Au XIVe siècle, une femme a osé sortir du silence et se battre pour faire respecter ses droits. Le dernier duel nous raconte cette histoire.
On ne compte plus les grands films réalisés par Ridley Scott. A 83 ans, le réalisateur de Alien, Gladiator, Robin des bois, Blade runner, Seul sur Mars et tant d’autres n’a pas encore dit son dernier mot. Il revient, avec Le dernier duel, à un genre qu’il maîtrise amplement: le film historique. Il a pour cela été épaulé par Ben Affleck, Matt Damon et Nicole Holofcener qui ont travaillé ensemble à l’adaptation de l’ouvrage Le dernier duel: Paris, 29 décembre 1386 d’Eric Jager. Comme l’indique très précisément le titre, nous remontons le temps, pour débarquer à l’époque des chevaliers. Des lances et des épées se croisent sur un champ de bataille, au milieu duquel on retrouve Jean de Carrouges et son ami, Jacques Le Gris. La mise en scène de Ridley Scott donne le ton, cette aventure sera épique et grandiose. Elle sera aussi purement passionnante et étonnamment moderne.
Ces deux valeureux guerriers étaient donc bons amis, jusqu’à ce que de petites vexations amenuisent progressivement leur camaraderie. Jean de Carrouges, habile chevalier marié à la noble Marguerite, n’a d’abord pas apprécié que Jacques Le Gris, écuyer très apprécié à la cour, lui subtilise les terres faisant partie de la dot de sa femme. Mais un affront bien plus grave va venir briser définitivement l’amitié des deux hommes, les transformant en ennemis redoutables. En l’absence de Jean de Carrouges, Jacques Le Gris a pénétré de force dans son château pour abuser de son épouse. Marguerite, plutôt que de garder ce traumatisme secret comme bien d’autres avant elle, a choisi de se confier à son époux. Fou de rage,
celui-ci provoque l’agresseur en duel, plaçant ainsi leurs destinées entre les mains de Dieu.
Trois regards croisés
Le dernier duel va donc beaucoup plus loin qu’un simple film de chevaliers. L’origine de ce duel historique permet d’aborder la question de la place de la femme au XIVe siècle. Il met en lumière le courage de Marguerite qui a brisé le silence et osé tenir tête à des hommes qui tenteront sans cesse d’amenuiser son témoignage. Jodie Comer qui incarne Marguerite est, à ce propos, une véritable révélation. Elle est à tout point de vue parfaite dans le rôle, à la fois chamboulée par ce qu’elle a subi et déterminée à faire entendre sa voix. Ce film, à la reconstitution historique soignée, tant dans les décors que les costumes, provoque le débat, en opposant différents regards.

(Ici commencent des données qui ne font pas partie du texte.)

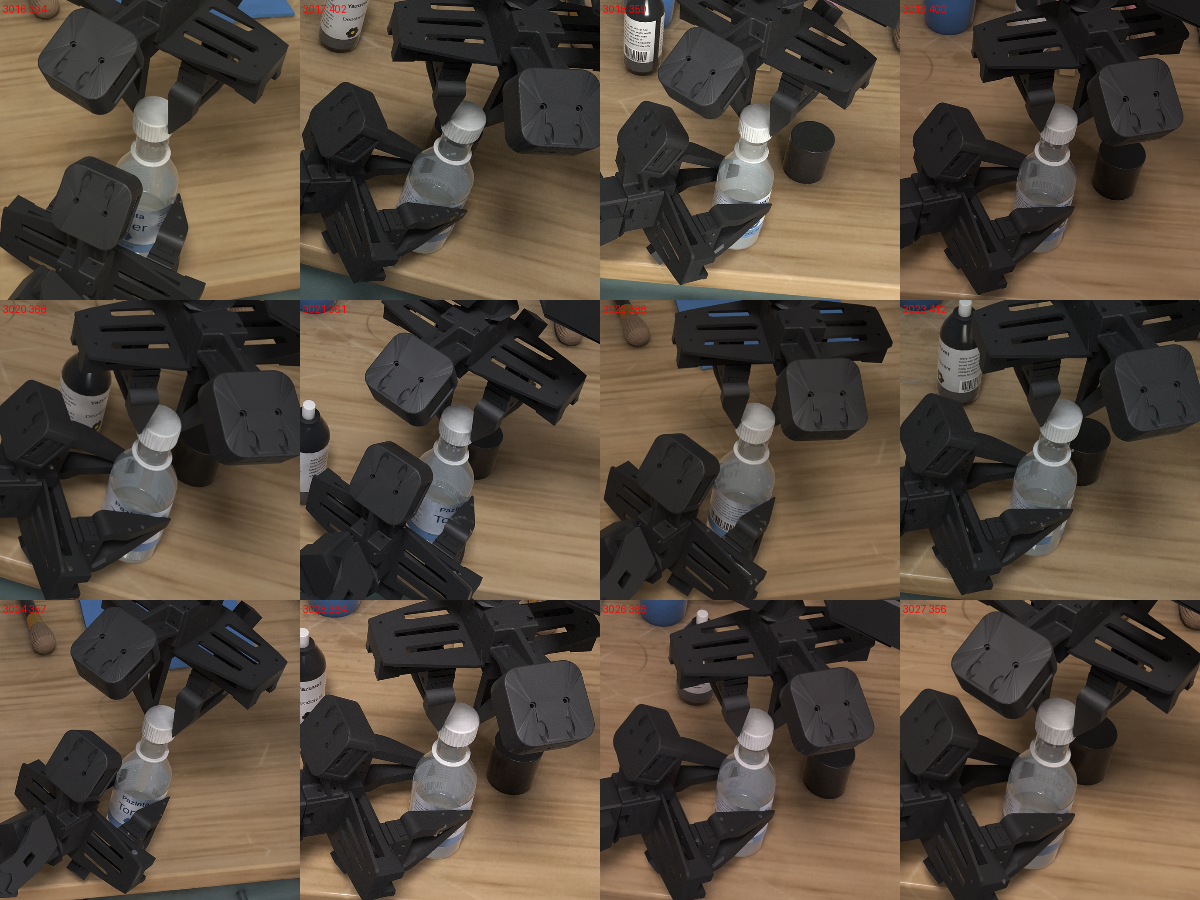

L’autre originalité se situe en effet dans la construction du récit. Plutôt que de proposer une histoire linéaire avec un seul angle, les trois scénaristes ont choisi de nous livrer les versions de Jean de Carrouges, de Jacques Le Gris et de Marguerite. Au fur et à mesure, nous découvrons toutes les facettes de l’affaire, sans que ce ne soit redondant. Grâce à son sujet, Le dernier duel fait réfléchir sur nos façons de penser et fait écho aux affaires de harcèlement que nous connaissons encore aujourd’hui. Il montre le chemin parcouru, tout en attirant l’attention sur le fait que la bataille pour l’égalité des droits humains est loin d’être terminée.